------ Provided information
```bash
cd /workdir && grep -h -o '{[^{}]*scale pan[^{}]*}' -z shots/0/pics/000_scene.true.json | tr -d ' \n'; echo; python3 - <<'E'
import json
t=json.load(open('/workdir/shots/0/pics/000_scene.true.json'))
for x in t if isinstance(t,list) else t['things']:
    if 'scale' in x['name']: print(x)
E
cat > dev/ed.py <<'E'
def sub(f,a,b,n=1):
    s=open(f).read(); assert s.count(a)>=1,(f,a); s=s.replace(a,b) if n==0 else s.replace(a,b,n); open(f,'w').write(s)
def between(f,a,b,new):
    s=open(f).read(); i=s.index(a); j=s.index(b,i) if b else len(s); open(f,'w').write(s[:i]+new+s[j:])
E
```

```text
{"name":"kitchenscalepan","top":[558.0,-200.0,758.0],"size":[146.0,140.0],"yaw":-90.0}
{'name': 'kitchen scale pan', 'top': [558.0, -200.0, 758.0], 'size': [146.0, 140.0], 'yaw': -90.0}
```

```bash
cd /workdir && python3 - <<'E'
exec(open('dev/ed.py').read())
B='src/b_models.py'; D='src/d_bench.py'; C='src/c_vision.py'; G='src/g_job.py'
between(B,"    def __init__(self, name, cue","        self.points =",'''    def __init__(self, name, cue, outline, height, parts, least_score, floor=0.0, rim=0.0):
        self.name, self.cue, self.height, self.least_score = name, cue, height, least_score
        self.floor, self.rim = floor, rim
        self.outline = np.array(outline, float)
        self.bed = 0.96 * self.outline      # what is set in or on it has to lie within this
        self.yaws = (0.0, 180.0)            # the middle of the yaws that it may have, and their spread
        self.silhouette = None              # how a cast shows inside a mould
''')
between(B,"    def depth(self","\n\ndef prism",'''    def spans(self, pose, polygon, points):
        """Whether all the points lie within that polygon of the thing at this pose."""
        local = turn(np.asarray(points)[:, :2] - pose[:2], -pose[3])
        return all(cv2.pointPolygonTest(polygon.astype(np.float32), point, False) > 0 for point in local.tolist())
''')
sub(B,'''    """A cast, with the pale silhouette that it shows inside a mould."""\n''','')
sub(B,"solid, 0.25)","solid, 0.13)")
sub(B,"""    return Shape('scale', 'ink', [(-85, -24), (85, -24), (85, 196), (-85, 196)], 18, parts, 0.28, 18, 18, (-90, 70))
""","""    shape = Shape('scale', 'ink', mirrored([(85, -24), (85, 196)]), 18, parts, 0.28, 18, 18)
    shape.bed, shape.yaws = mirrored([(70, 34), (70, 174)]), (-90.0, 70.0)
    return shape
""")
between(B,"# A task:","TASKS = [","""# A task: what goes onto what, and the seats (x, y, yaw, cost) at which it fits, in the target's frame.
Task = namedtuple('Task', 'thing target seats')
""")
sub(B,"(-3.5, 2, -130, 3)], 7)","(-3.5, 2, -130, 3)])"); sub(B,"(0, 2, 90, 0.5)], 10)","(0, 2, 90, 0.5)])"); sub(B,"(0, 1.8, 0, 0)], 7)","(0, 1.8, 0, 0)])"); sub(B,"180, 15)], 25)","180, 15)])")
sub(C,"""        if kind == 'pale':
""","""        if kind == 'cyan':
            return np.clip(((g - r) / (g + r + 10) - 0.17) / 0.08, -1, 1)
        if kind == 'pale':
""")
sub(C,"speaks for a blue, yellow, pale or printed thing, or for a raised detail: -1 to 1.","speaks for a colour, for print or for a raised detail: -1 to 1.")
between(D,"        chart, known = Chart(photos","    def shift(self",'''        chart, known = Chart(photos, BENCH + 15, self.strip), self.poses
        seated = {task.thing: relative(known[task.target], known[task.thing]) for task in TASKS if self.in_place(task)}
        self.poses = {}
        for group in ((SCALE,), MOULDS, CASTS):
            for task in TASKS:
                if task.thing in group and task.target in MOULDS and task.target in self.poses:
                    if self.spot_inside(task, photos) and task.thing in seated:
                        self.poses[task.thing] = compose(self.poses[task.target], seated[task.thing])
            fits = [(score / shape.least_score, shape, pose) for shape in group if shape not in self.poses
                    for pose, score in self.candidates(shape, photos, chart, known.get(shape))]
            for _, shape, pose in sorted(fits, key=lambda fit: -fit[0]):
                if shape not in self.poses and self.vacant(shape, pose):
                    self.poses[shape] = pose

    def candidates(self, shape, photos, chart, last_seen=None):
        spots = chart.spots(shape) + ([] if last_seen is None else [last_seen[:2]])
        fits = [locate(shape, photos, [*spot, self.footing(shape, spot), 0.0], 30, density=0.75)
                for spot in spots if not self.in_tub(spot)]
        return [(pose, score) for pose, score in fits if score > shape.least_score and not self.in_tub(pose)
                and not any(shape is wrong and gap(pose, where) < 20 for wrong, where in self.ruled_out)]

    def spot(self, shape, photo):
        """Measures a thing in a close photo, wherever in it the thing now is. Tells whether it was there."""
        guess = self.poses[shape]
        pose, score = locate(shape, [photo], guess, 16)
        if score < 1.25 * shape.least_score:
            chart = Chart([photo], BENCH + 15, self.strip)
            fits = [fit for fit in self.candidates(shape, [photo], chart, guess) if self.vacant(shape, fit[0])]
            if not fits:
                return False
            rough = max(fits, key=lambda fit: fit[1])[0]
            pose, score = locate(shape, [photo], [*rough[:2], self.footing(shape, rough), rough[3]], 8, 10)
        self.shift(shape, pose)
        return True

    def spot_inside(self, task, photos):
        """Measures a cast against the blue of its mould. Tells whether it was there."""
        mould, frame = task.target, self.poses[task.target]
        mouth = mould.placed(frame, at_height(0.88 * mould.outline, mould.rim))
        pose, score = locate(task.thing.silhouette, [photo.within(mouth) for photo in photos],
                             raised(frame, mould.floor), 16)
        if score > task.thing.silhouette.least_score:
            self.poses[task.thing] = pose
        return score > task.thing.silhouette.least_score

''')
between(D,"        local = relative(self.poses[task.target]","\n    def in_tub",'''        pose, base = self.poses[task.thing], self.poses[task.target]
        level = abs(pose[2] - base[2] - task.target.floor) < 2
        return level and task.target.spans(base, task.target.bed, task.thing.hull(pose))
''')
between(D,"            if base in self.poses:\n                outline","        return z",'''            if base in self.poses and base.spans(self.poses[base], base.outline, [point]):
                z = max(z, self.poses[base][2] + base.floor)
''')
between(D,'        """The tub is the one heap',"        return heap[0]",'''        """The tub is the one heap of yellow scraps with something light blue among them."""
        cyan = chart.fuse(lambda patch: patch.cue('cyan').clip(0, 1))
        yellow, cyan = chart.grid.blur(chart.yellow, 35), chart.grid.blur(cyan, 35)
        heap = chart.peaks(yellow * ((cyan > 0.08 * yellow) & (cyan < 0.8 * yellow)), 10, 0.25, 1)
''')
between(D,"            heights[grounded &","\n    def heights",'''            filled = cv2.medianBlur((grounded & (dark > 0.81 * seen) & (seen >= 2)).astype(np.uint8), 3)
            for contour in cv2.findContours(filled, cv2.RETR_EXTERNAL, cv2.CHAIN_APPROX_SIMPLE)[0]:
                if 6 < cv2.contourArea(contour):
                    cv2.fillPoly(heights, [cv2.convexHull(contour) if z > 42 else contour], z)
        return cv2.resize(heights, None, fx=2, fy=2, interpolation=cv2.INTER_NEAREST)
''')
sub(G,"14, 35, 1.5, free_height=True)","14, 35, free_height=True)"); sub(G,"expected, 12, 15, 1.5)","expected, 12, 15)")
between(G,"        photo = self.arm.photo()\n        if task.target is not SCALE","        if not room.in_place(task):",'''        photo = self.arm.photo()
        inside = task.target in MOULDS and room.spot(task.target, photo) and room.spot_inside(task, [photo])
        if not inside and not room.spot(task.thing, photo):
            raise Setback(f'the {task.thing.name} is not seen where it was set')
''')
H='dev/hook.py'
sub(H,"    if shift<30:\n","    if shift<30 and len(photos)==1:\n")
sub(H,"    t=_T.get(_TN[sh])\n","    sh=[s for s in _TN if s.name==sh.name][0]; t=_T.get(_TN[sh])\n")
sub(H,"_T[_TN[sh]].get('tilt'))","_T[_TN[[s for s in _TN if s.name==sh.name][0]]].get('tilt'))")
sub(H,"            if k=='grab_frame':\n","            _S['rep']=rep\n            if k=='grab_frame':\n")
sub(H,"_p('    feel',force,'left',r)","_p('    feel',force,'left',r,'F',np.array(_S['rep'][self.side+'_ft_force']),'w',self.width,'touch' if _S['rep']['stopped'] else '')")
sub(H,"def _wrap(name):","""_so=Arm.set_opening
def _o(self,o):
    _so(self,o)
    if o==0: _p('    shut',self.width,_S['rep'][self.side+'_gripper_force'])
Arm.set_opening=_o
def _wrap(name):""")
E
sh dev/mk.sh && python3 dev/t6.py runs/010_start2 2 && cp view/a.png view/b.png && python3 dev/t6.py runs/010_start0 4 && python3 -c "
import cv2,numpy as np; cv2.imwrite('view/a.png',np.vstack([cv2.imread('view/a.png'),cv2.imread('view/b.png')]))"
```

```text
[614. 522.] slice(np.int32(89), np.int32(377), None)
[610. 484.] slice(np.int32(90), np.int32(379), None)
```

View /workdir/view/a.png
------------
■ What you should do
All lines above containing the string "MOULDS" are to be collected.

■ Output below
        for group in ((SCALE,), MOULDS, CASTS):
                if task.thing in group and task.target in MOULDS and task.target in self.poses:
        inside = task.target in MOULDS and room.spot(task.target, photo) and room.spot_inside(task, [photo])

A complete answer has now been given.